Governors are committing to implement and assign these costs to the data centers, ensuring the price of these new power plants doesn’t land on the average household, the White House official said.
The AI boom, in many ways, is taking place at the best and worst time for America’s aging power infrastructure. Soaring demand is straining grids already taxed by extreme storms and an overhaul of how power is flowing to homes. The data-center buildout now threatens to drive up household power bills that were already at record levels.
It isn’t just a PJM problem. Almost all U.S. power grids will lack spare capacity by 2030, while consumers saw an average inflation of 9% in their utility bills over the previous two years, according to Goldman Sachs Group Inc.
PJM’s auctions have emerged as a political flashpoint in the national debate about affordability after prices reached record levels in 2024. Although Pennsylvania’s Shapiro struck a deal with PJM to cap prices in future auctions, costs hit new highs in two subsequent sales.

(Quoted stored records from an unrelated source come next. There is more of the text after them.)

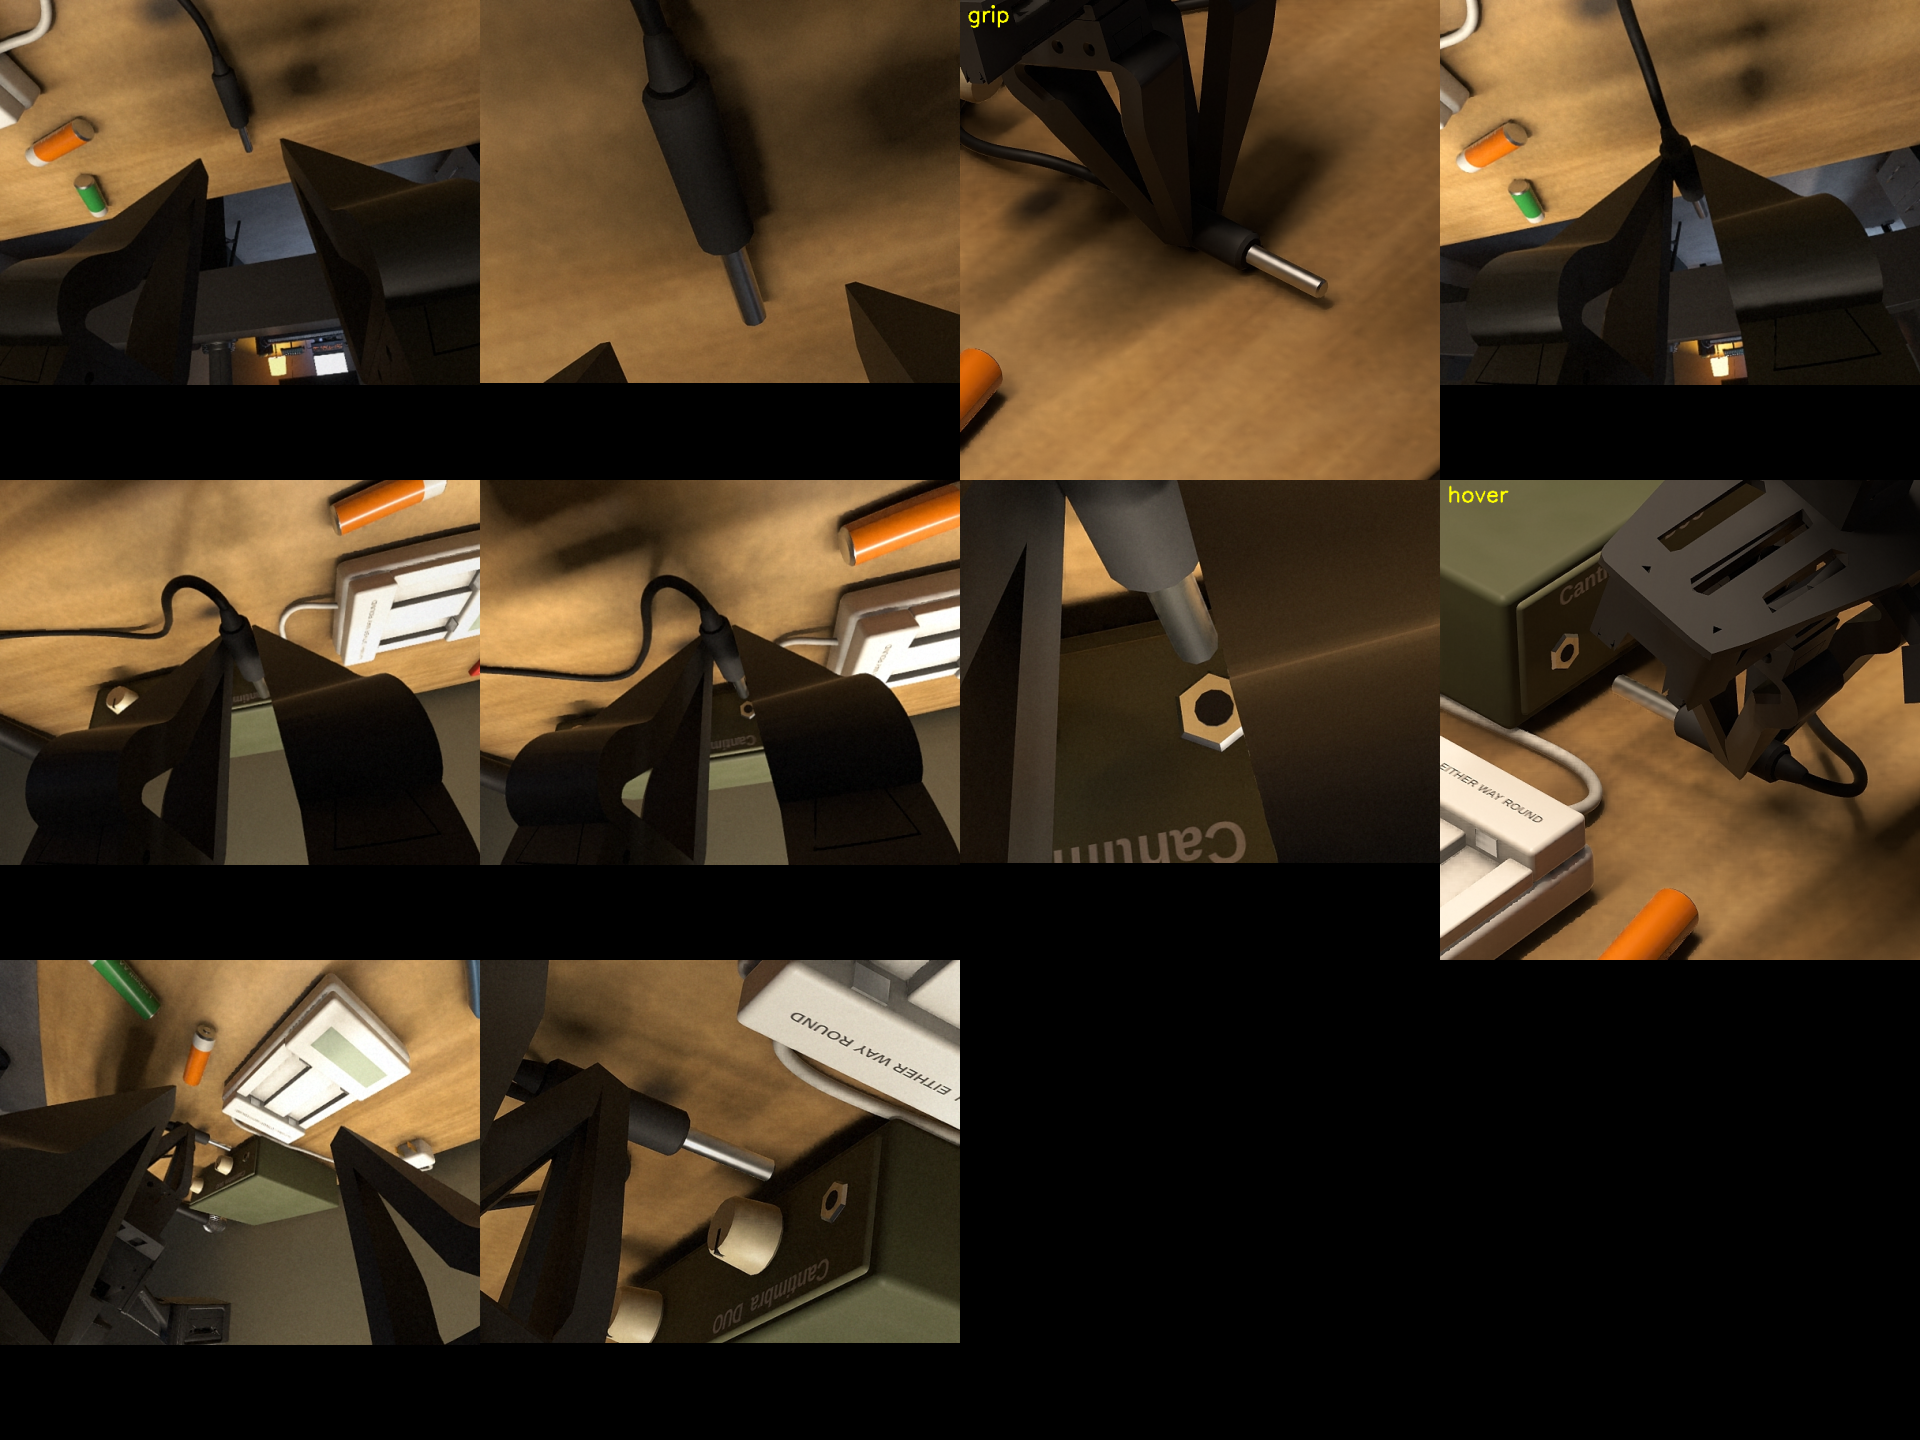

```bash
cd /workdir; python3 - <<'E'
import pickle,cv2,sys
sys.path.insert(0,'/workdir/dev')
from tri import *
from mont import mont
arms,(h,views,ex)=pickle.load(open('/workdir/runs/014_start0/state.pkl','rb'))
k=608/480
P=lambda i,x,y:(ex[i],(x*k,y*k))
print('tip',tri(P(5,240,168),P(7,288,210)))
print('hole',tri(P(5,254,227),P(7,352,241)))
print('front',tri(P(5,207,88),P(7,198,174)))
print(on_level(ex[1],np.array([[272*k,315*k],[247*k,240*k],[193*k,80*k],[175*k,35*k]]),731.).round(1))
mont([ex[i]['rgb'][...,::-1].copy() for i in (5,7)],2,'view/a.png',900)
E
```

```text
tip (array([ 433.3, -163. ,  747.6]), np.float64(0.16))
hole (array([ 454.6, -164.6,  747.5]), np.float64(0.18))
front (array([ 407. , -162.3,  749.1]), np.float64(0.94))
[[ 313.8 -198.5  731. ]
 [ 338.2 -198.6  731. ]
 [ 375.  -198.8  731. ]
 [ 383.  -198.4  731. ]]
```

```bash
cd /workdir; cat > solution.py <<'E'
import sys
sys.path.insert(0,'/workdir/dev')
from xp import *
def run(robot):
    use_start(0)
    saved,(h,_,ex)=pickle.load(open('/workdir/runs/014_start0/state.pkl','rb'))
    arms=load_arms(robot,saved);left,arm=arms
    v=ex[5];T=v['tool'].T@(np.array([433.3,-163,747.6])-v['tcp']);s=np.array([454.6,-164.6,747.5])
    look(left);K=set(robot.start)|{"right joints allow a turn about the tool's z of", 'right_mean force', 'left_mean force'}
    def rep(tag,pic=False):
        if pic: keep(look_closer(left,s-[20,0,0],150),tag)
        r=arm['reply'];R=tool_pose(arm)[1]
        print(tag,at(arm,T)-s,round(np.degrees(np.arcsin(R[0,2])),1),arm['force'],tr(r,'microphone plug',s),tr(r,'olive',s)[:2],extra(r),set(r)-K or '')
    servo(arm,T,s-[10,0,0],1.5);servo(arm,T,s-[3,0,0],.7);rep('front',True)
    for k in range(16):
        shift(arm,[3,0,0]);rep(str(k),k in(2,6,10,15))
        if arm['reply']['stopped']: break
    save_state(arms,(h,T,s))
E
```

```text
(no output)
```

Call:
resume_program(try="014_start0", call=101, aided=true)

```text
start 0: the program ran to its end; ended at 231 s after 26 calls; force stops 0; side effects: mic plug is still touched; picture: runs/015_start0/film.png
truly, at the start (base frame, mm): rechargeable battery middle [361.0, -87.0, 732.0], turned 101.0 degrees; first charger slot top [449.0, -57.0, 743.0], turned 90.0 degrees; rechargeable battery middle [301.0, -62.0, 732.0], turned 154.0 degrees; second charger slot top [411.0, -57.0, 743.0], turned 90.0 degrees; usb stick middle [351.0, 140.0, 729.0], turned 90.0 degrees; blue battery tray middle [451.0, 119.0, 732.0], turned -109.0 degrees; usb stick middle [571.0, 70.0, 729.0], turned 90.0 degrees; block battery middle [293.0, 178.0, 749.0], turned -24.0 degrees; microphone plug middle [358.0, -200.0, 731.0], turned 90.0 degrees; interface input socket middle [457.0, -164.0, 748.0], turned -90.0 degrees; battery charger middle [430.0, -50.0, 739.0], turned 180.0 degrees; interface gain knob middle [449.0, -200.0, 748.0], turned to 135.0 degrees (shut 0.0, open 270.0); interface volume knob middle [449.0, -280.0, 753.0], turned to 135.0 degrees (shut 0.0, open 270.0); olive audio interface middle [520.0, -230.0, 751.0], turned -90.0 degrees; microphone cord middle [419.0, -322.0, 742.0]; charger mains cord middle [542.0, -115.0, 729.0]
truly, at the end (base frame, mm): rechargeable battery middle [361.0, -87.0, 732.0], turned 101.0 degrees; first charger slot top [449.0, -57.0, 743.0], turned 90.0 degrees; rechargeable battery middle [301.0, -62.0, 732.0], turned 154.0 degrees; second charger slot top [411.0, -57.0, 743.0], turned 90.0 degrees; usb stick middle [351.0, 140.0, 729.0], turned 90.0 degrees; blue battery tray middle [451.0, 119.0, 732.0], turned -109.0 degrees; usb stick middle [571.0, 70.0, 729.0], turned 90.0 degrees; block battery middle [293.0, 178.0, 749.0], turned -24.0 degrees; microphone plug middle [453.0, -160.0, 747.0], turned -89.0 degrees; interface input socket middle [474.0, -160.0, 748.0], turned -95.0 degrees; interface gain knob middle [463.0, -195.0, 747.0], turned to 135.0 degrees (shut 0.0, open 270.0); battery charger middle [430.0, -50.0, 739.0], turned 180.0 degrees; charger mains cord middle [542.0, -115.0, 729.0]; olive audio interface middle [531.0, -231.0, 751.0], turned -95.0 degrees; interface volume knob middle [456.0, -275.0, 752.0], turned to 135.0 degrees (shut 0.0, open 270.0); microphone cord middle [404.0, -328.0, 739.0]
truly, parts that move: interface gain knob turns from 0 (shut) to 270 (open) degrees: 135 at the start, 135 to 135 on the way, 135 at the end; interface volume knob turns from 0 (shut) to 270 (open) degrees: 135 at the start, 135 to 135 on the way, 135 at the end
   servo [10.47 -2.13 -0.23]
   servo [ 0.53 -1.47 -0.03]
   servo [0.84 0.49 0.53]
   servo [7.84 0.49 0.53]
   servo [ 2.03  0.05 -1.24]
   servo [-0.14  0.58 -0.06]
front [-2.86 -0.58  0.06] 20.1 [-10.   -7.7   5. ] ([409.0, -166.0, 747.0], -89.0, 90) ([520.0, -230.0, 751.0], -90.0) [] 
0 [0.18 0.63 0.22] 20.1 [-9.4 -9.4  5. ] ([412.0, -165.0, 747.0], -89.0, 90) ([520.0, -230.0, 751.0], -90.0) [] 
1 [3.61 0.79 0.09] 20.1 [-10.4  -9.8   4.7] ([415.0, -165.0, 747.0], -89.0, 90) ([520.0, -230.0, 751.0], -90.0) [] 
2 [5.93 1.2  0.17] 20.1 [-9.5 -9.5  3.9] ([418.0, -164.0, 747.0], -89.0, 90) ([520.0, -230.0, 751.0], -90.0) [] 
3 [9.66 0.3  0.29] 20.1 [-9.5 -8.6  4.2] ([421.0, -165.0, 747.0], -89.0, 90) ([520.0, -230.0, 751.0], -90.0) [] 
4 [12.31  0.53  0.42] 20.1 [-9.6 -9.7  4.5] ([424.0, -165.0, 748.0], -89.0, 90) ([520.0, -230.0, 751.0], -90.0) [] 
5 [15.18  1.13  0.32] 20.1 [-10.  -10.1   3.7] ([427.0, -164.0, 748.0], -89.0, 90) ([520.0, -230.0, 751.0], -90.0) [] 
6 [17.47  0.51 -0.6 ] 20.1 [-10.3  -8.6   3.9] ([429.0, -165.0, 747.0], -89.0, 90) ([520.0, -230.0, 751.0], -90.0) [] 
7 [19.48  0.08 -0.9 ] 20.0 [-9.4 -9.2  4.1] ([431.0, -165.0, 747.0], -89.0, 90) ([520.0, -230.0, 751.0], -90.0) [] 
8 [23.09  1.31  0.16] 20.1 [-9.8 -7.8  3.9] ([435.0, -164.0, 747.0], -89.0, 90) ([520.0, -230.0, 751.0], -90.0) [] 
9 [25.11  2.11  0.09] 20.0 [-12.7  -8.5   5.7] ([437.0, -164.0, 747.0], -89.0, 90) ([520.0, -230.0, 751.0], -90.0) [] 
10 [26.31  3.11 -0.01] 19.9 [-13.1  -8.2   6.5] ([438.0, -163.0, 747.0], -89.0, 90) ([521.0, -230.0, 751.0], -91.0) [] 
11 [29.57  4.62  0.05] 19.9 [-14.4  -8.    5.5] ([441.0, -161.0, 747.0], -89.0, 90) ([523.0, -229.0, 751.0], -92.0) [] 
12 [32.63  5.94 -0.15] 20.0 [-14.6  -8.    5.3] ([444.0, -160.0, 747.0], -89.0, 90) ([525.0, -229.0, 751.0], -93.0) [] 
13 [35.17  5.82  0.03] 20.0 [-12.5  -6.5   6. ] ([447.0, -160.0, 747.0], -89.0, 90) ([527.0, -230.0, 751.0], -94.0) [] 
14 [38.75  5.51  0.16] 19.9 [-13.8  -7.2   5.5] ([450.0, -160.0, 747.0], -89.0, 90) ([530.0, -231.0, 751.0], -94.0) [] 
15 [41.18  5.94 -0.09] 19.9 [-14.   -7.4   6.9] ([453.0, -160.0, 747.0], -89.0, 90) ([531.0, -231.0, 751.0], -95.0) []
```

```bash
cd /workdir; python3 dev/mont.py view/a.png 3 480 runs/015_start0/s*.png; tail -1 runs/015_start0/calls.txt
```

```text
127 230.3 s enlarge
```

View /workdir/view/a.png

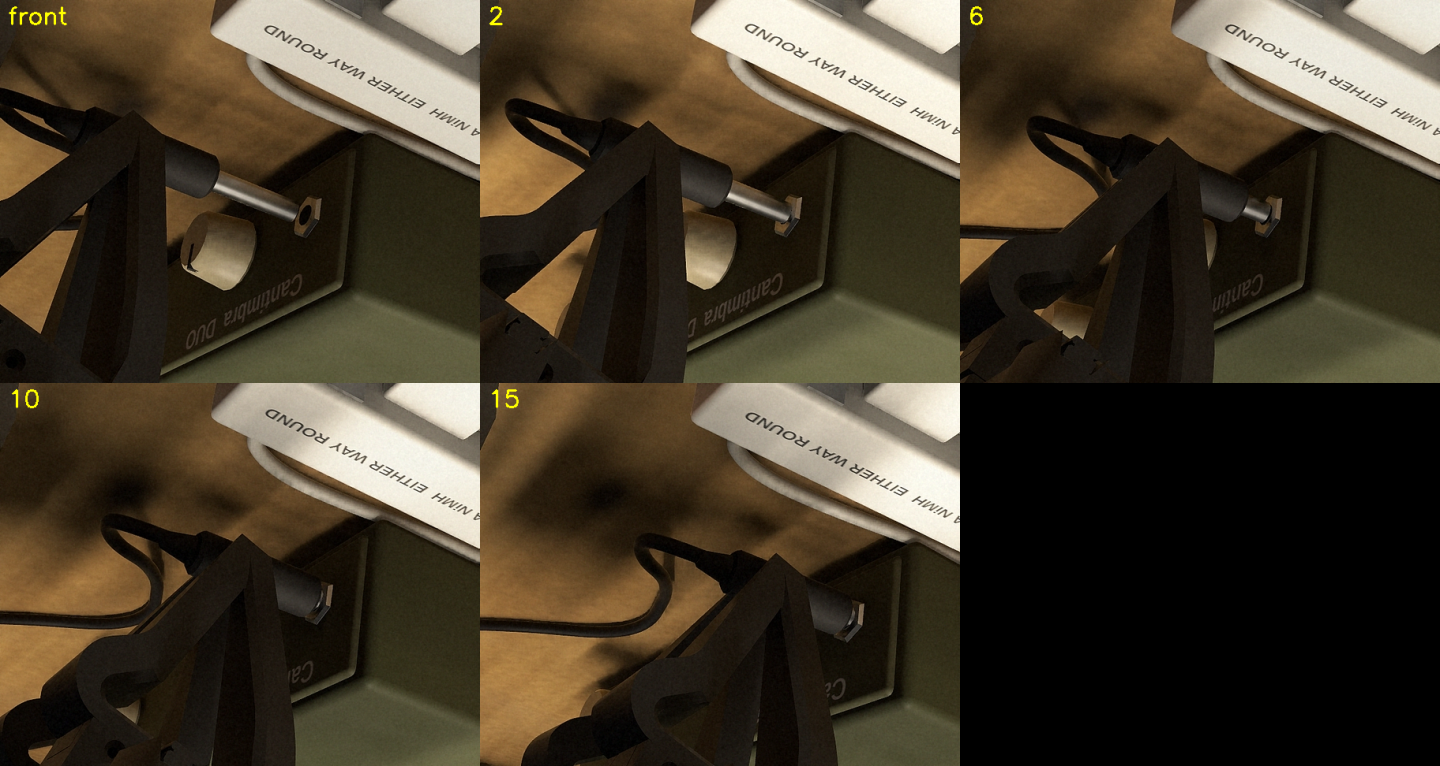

The most recent auction, in December, also fell 6.6 gigawatts short of supplies, which PJM blamed on the frenzy to build massive data centers.
PJM is now being asked to extend the price cap through this year, the White House official said.
While the statement of principles being signed Friday isn’t a binding legal document, administration officials have discussed the plan with a host of stakeholders, from PJM executives and state officials, to utilities, power-plant developers, Wall Street and the hyperscalers building these data centers, the official said.
The action comes just before a Monday deadline for PJM to respond to the Federal Energy Regulatory Commission about its plan going forward. And the expectation is that the auction plan will be included in PJM’s reply to FERC. The bipartisan agency would need to approve the measures.